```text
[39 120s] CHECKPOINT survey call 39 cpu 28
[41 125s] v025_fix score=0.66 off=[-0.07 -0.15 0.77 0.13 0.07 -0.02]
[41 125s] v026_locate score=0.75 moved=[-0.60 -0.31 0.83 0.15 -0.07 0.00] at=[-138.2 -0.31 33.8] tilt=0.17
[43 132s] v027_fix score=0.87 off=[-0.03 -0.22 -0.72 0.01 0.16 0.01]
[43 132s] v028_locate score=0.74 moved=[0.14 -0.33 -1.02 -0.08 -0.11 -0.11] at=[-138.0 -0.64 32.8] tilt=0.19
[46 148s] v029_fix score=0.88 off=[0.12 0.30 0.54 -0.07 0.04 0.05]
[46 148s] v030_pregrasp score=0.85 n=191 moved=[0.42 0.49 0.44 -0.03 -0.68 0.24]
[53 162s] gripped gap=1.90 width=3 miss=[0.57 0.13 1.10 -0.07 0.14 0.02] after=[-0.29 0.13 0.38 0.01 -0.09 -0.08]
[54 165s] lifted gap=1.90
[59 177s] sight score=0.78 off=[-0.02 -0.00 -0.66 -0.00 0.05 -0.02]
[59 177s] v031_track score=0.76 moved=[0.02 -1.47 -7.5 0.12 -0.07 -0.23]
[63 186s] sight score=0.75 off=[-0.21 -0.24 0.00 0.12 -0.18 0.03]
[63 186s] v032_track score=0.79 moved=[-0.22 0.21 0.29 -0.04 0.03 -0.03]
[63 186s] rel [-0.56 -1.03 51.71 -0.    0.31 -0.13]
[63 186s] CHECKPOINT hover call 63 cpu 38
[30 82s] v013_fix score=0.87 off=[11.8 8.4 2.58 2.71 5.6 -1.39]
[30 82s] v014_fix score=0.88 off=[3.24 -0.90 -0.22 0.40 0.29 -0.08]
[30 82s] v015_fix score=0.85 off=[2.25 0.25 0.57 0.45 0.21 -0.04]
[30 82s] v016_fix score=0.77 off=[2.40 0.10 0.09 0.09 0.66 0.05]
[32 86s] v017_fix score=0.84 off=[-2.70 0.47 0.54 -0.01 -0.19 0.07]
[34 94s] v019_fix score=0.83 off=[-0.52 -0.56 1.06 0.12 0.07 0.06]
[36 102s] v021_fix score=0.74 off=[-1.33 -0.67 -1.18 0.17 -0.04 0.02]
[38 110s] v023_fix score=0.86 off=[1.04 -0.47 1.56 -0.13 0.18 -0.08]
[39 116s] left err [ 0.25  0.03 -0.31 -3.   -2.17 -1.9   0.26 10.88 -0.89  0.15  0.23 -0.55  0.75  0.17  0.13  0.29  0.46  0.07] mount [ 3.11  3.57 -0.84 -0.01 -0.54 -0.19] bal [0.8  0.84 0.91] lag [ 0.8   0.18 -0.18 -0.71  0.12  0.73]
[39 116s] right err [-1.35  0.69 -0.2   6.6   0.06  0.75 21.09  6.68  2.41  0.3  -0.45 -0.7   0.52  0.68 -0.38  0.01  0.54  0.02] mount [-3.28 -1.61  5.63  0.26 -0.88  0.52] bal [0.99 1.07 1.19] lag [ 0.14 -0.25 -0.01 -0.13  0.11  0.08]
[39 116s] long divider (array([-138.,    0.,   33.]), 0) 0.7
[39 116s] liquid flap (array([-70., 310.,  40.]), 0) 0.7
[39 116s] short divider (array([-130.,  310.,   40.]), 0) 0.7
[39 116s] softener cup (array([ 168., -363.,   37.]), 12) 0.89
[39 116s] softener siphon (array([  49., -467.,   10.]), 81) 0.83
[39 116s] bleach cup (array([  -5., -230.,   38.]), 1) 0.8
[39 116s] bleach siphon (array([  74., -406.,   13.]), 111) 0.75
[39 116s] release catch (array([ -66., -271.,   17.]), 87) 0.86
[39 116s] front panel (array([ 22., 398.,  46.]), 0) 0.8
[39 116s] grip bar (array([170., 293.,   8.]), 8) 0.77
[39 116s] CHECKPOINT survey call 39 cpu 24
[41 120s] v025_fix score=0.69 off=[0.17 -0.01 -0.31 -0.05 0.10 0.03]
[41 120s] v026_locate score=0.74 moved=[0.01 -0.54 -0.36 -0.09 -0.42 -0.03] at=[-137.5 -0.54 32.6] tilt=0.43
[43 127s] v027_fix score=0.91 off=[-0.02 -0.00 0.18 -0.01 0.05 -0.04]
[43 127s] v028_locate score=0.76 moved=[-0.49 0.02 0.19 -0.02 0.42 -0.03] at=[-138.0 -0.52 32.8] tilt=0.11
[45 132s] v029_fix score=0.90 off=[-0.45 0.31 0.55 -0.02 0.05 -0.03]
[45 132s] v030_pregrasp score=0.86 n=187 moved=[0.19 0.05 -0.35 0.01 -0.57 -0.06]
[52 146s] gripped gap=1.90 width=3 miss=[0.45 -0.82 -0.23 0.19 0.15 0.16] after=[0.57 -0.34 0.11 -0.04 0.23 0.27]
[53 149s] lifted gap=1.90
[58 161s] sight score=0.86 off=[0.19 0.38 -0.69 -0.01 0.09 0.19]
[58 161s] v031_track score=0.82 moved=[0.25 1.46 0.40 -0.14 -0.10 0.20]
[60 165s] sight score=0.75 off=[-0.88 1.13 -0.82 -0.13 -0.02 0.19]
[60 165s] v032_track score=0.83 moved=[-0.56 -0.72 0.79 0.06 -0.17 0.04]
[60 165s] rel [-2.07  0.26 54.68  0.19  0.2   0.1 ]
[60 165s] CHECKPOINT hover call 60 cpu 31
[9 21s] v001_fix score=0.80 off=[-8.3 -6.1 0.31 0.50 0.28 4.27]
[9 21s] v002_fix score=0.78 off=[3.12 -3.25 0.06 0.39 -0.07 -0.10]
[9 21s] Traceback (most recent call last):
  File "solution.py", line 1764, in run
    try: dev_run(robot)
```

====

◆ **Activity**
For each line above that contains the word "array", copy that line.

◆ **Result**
[39 116s] long divider (array([-138.,    0.,   33.]), 0) 0.7
[39 116s] liquid flap (array([-70., 310.,  40.]), 0) 0.7
[39 116s] short divider (array([-130.,  310.,   40.]), 0) 0.7
[39 116s] softener cup (array([ 168., -363.,   37.]), 12) 0.89
[39 116s] softener siphon (array([  49., -467.,   10.]), 81) 0.83
[39 116s] bleach cup (array([  -5., -230.,   38.]), 1) 0.8
[39 116s] bleach siphon (array([  74., -406.,   13.]), 111) 0.75
[39 116s] release catch (array([ -66., -271.,   17.]), 87) 0.86
[39 116s] front panel (array([ 22., 398.,  46.]), 0) 0.8
[39 116s] grip bar (array([170., 293.,   8.]), 8) 0.77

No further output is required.